Manger sera encore plus dramatique pour la population que dans la situation actuelle (qui est déjà désastreuse) et il n'y aura pas de Bolsa Família pour réparer les dégâts. Pour les mêmes raisons (coût élevé des produits pétroliers), les prix alimentaires sur le marché international vont monter en flèche et le réflexe des gouvernements de retenir les exportations pour garantir les marchés intérieurs, déjà observé en 2008, va rendre difficile l'importation de ce que nous ne produisons pas .

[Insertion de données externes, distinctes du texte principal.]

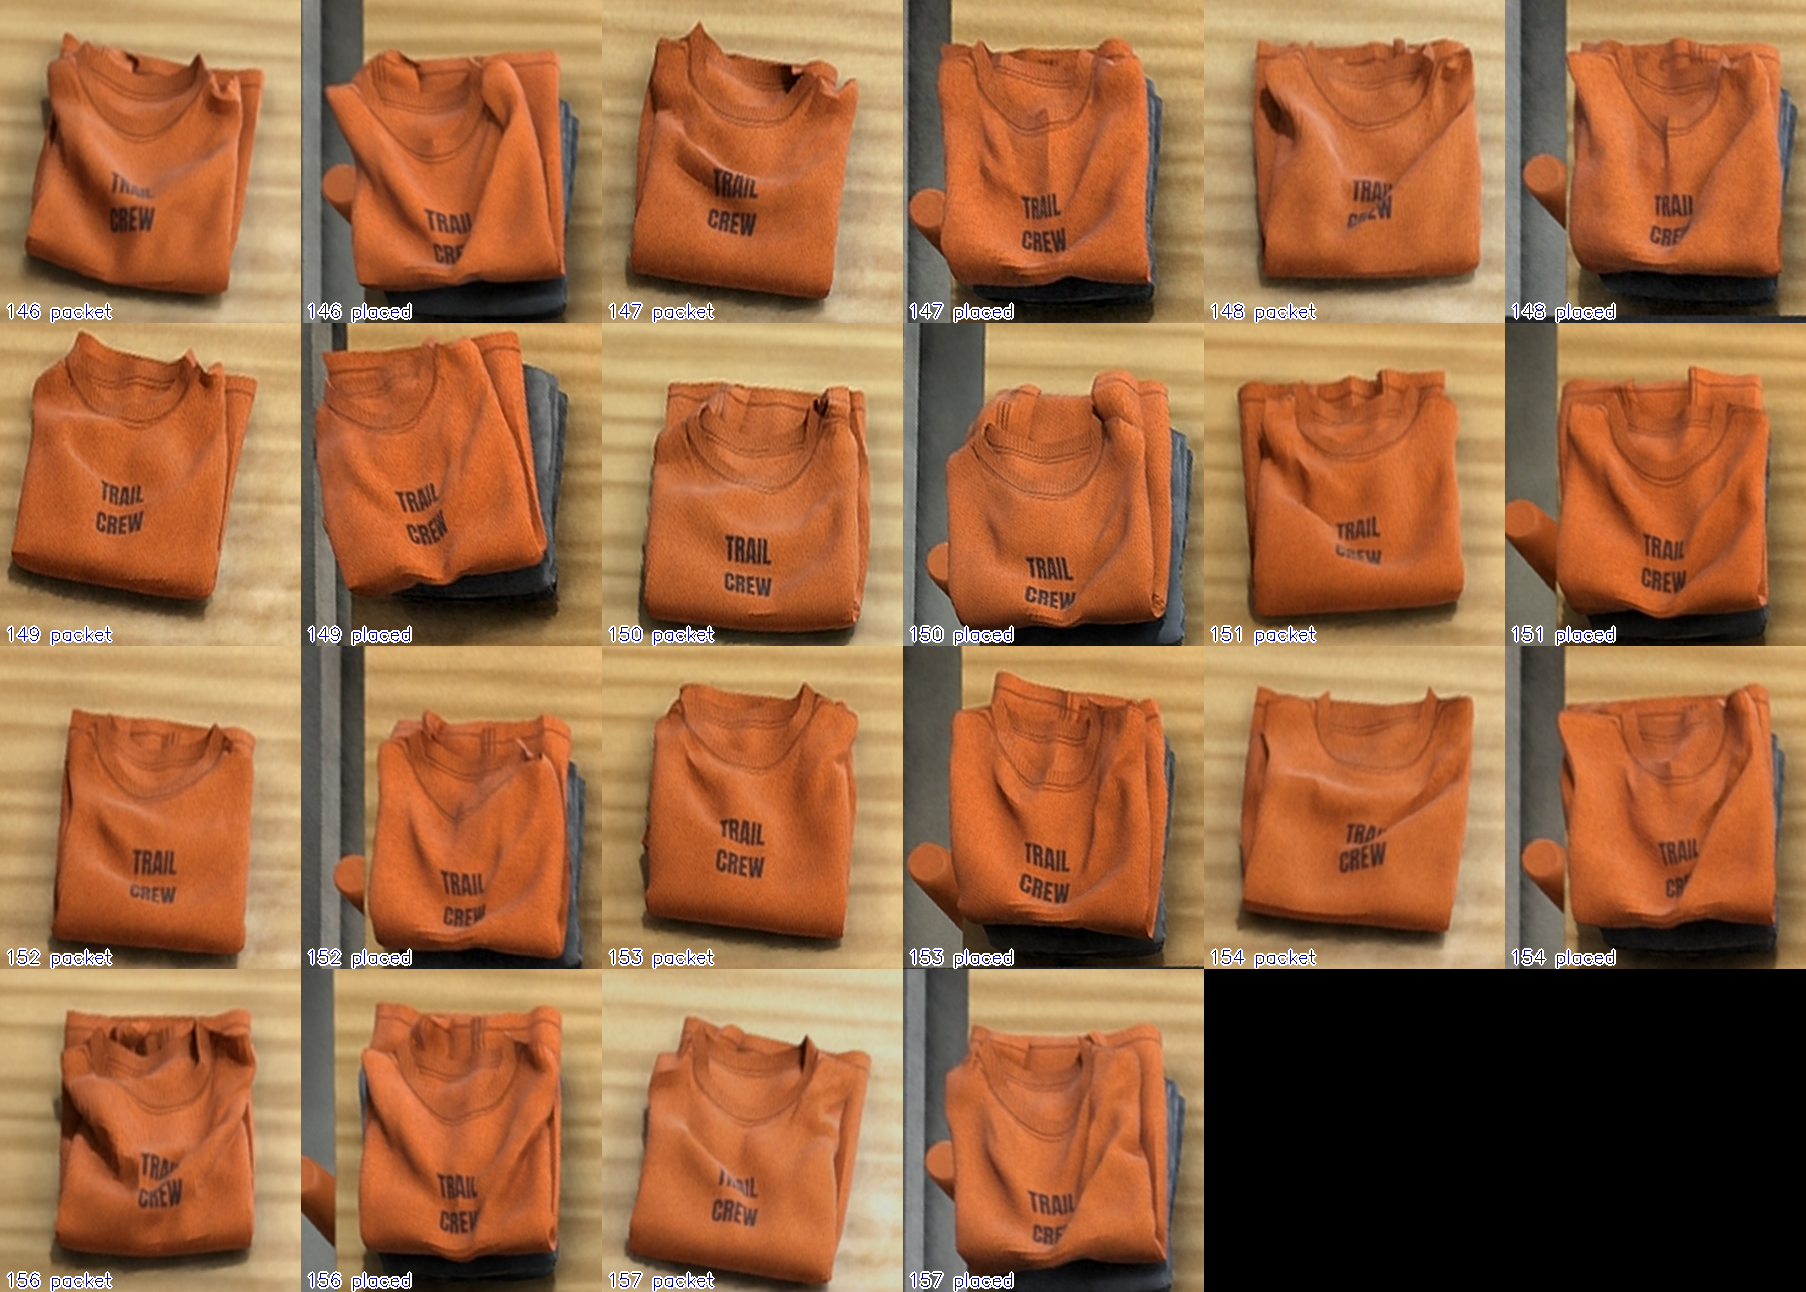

J'ai déjà abordé le sujet des mesures à court et moyen terme pour commencer à « sevrer » notre économie de la dépendance au pétrole dans d'autres articles. Ce que je veux souligner maintenant, c'est la nécessité de se préparer à la crise alimentaire qui va bientôt arriver. Nous traversons déjà une crise aujourd'hui, en raison de la nature de notre agriculture d'exportation, des coûts croissants de la production alimentaire nationale et de l'insuffisance de l'approvisionnement alimentaire de la population. Tout cela deviendra plus dramatique avec la crise pétrolière ou le manque de pétrole. La transition vers l'agroécologie et l'agriculture familiale devient une imposition à court terme.
*Jean Marc von der Weid est un ancien président de l'UNE (1969-71). Fondateur de l'organisation non gouvernementale Agriculture Familiale et Agroécologie (ASTA).